Всю сентябрьскую ночь мы проговорили, и я не знал, как тебя утешить в последние минуты нашего свидания.

В долине просыпался город, твой родной Каунас. Каунас, в котором пробежали два года моей жизни, в котором я познал горькую долю бродяги и безработного, грузчика и чернорабочего, но главное — нашел товарищей, которые пожали мне руку и сказали: «Пойдем вместе…» Это город начала моего пути, и я всегда буду тосковать по нему, думал я и ждал, когда же поднимется по весне Неман и унесет весь мусор, когда займется Новое утро. Декламировал стихи Янониса и целовал влажные от слез твои щеки.

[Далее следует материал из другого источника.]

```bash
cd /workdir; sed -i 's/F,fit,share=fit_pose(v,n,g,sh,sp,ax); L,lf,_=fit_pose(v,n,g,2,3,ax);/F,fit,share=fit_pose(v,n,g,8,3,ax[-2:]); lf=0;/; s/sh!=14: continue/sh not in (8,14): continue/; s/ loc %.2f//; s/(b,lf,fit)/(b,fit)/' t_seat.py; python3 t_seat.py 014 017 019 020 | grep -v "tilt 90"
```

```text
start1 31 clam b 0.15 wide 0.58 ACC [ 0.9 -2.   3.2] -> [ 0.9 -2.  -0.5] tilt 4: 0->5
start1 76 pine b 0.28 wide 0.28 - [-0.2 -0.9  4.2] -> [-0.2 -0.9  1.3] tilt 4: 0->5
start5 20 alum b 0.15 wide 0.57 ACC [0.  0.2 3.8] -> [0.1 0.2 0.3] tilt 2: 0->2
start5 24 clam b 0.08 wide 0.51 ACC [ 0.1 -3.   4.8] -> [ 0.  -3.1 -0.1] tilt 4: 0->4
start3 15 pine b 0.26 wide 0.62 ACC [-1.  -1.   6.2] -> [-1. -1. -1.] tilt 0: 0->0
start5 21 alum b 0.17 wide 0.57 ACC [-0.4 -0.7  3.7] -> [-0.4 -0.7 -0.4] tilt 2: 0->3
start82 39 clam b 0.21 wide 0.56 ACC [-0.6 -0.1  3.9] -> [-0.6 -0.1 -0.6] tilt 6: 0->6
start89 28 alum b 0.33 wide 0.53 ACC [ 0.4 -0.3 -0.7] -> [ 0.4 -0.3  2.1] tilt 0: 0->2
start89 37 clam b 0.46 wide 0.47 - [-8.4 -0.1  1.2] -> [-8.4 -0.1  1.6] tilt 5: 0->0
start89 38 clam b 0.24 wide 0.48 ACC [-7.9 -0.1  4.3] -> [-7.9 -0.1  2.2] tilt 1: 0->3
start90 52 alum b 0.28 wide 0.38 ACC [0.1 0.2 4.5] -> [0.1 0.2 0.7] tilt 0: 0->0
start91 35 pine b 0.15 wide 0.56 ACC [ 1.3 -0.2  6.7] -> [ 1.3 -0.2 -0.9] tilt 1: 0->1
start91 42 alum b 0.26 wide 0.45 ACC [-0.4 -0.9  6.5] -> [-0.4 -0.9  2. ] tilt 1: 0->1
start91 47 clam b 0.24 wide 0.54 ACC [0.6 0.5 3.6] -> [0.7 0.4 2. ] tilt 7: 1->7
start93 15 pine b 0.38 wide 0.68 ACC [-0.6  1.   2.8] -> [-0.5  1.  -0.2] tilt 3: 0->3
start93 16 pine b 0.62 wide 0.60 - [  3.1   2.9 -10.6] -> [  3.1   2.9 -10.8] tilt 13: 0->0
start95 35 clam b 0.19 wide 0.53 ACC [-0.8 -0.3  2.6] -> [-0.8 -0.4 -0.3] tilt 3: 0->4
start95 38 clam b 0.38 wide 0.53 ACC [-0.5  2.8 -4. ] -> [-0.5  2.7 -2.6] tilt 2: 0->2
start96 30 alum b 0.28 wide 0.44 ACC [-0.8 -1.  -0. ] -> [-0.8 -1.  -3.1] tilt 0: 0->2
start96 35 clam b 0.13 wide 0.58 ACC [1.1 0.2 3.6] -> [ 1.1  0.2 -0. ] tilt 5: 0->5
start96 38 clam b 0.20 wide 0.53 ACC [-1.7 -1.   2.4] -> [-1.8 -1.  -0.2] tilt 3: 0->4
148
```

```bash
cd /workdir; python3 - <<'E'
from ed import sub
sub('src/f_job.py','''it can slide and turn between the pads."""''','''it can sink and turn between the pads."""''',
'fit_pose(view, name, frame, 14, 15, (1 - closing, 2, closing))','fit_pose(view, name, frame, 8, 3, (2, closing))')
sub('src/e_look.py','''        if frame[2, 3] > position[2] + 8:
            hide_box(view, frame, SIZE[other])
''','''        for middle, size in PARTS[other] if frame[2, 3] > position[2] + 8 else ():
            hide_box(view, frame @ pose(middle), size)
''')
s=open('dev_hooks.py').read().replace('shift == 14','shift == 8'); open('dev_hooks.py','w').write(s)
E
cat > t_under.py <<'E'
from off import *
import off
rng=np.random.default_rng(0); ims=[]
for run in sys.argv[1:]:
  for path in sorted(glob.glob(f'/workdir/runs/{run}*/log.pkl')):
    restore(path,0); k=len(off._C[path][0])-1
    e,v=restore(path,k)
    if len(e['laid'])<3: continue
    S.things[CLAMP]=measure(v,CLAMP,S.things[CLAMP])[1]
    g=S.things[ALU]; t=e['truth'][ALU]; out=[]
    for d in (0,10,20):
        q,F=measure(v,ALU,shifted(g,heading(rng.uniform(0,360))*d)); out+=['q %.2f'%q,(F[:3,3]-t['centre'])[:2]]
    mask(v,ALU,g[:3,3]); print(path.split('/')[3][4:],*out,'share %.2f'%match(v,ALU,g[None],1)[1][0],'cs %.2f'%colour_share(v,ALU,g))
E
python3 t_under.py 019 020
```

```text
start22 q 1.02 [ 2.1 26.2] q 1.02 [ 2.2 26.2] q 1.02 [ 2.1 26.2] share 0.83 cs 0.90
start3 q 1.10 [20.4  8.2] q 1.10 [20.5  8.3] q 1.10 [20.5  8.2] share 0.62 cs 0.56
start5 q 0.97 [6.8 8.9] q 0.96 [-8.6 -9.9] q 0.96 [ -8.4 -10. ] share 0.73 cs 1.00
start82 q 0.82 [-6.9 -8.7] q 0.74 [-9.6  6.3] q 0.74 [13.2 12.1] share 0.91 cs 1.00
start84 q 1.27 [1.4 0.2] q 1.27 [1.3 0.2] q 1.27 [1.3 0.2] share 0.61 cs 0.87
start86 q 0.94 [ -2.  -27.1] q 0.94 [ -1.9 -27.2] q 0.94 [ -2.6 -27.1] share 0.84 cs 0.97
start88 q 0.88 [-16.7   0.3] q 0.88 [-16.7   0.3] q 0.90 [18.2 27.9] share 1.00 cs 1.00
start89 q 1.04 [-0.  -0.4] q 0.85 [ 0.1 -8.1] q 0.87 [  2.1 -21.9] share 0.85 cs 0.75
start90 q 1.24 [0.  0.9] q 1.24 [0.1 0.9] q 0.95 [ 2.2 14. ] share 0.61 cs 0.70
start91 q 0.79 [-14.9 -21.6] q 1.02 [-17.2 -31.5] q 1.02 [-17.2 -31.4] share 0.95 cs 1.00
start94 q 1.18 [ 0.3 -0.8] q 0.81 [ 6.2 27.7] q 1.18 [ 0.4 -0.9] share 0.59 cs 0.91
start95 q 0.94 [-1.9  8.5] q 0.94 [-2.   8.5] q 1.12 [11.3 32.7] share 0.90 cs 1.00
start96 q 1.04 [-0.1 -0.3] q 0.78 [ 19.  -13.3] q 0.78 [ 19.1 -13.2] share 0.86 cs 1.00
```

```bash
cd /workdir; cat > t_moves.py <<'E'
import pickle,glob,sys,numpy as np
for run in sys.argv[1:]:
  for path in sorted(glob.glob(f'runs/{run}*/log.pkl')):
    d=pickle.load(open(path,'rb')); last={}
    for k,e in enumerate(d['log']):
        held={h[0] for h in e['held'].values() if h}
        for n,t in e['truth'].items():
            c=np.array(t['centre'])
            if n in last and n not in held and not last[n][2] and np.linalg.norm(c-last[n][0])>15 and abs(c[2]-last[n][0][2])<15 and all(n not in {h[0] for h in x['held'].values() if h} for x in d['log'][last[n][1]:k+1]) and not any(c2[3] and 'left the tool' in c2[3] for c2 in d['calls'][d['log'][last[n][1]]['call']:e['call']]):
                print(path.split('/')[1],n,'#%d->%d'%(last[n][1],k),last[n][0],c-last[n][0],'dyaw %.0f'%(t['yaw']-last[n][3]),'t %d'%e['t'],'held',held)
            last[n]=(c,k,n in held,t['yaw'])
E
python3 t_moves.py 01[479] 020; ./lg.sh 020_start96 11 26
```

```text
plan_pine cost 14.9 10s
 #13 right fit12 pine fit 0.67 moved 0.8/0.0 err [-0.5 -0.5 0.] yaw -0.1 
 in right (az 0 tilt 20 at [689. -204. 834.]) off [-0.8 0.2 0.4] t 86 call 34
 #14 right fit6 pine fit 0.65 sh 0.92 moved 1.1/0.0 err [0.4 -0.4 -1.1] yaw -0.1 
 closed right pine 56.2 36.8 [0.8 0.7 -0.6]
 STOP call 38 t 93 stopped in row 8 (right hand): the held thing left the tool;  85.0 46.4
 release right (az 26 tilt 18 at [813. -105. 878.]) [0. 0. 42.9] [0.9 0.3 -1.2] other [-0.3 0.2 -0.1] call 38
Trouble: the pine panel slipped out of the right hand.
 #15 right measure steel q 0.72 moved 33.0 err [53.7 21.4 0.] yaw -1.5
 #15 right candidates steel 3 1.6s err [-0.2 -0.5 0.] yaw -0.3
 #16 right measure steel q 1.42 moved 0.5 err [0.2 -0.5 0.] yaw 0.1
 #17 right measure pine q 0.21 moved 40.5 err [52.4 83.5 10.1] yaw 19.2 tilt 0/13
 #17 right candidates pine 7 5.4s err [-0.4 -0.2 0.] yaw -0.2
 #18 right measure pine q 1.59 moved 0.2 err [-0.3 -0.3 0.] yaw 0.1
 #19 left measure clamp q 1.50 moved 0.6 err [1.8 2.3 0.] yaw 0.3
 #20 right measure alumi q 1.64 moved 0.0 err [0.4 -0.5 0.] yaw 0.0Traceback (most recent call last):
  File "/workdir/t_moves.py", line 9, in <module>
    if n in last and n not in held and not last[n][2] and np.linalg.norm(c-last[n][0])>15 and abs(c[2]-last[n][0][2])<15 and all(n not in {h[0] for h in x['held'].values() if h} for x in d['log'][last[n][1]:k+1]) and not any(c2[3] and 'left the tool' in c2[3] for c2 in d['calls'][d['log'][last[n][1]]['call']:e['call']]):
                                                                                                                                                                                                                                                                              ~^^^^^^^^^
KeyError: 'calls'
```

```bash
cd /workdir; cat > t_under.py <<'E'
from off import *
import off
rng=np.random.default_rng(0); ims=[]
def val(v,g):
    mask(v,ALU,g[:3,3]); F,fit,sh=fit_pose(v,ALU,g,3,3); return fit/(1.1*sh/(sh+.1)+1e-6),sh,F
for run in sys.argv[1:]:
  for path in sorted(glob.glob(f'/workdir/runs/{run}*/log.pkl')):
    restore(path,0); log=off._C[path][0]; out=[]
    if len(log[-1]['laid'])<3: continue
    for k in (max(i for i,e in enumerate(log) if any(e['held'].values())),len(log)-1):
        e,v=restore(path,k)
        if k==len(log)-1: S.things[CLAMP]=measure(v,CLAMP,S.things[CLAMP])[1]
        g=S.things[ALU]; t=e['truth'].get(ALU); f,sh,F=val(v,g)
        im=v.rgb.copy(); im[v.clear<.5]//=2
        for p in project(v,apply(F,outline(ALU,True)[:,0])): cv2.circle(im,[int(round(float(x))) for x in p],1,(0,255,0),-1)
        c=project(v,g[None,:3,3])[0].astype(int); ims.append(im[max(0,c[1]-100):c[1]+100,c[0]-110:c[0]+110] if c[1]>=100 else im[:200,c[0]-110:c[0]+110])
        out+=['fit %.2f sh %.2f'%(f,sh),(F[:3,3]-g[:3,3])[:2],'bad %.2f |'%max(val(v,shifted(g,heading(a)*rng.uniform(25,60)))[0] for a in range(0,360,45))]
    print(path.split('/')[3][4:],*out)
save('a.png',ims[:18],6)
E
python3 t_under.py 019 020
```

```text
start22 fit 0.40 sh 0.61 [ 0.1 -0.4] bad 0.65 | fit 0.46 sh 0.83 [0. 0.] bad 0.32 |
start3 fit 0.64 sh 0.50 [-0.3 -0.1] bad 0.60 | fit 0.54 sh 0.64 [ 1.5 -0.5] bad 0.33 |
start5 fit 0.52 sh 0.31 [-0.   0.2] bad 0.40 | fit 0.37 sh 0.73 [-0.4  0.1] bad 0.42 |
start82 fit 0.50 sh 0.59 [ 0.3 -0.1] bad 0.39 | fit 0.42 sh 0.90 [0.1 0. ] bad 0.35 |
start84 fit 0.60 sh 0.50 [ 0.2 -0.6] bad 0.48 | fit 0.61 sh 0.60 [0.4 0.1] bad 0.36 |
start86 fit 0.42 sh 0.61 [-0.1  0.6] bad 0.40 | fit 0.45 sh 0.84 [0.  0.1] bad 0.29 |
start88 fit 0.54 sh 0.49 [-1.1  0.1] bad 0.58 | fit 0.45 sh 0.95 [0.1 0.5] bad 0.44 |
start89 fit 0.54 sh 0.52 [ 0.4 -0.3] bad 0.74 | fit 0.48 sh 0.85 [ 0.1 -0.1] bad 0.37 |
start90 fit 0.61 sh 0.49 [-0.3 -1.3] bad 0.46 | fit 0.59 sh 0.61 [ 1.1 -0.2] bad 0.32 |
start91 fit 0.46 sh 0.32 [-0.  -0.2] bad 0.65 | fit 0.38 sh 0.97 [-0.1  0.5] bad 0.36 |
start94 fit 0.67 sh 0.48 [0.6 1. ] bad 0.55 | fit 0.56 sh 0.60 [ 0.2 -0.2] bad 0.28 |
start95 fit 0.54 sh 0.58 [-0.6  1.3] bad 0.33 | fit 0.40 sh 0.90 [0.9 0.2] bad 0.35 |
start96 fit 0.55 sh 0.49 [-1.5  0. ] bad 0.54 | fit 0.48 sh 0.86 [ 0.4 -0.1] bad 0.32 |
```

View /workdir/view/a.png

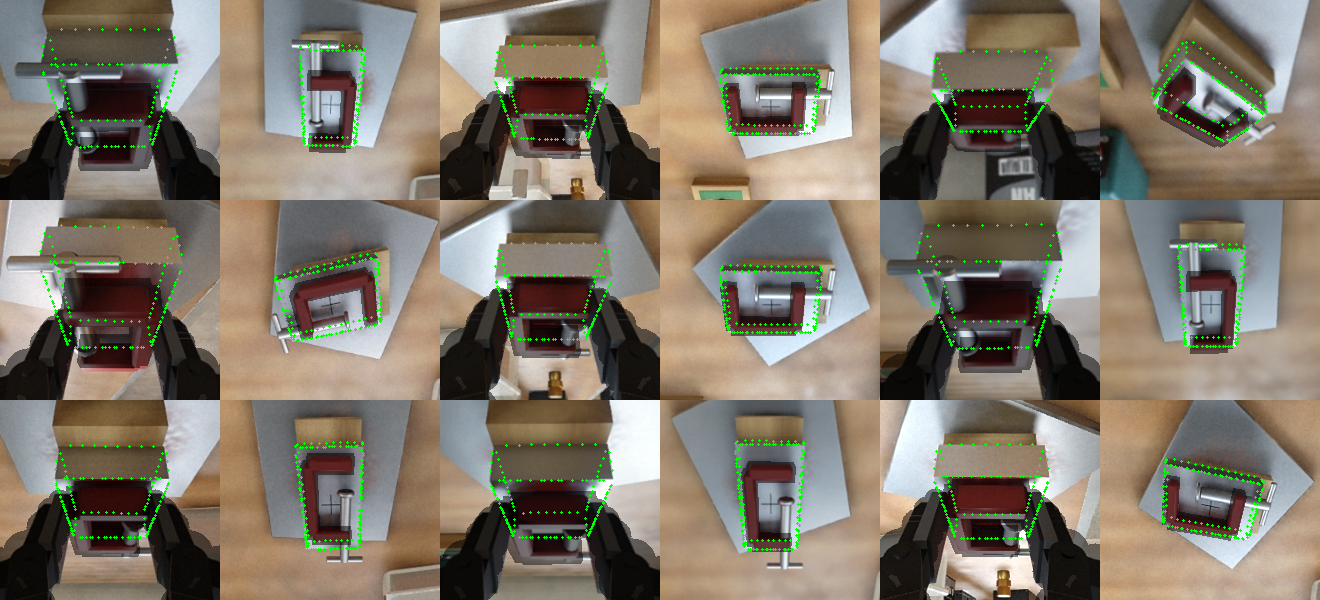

— Если б ты знал, как мне не хочется отпускать тебя одного, — пожаловалась ты. — Могла бы, пошла бы с тобой, всюду были бы вместе.

— Я вернусь, Эглуже.

— Как только кончится война, в первый же день уезжай домой. У меня будет о чем тебе рассказать.

— Сейчас скажи…

— Сейчас не могу.

— Сейчас…

— Когда вернешься, только тогда, Людвис.

Я чувствовал, тебе ужасно хочется о чем-то мне сказать, но ты сдерживаешься. Так и не сказала. Так надо, говорила ты и с печальной улыбкой повторила мои слова:

— Все будет хорошо.

Мы удалялись друг от друга медленно, все оборачиваясь, застывая на минуту и снова пятясь на шажок. Ты протянула ко мне руки (может, хотела поделиться этой своей тайной, как знать), но я не выдержал боли расставания и побежал.

В конце года до меня дошло долго блуждавшее твое письмо, полное тоски и любви. Я обнял камень Арагонских гор и поцеловал».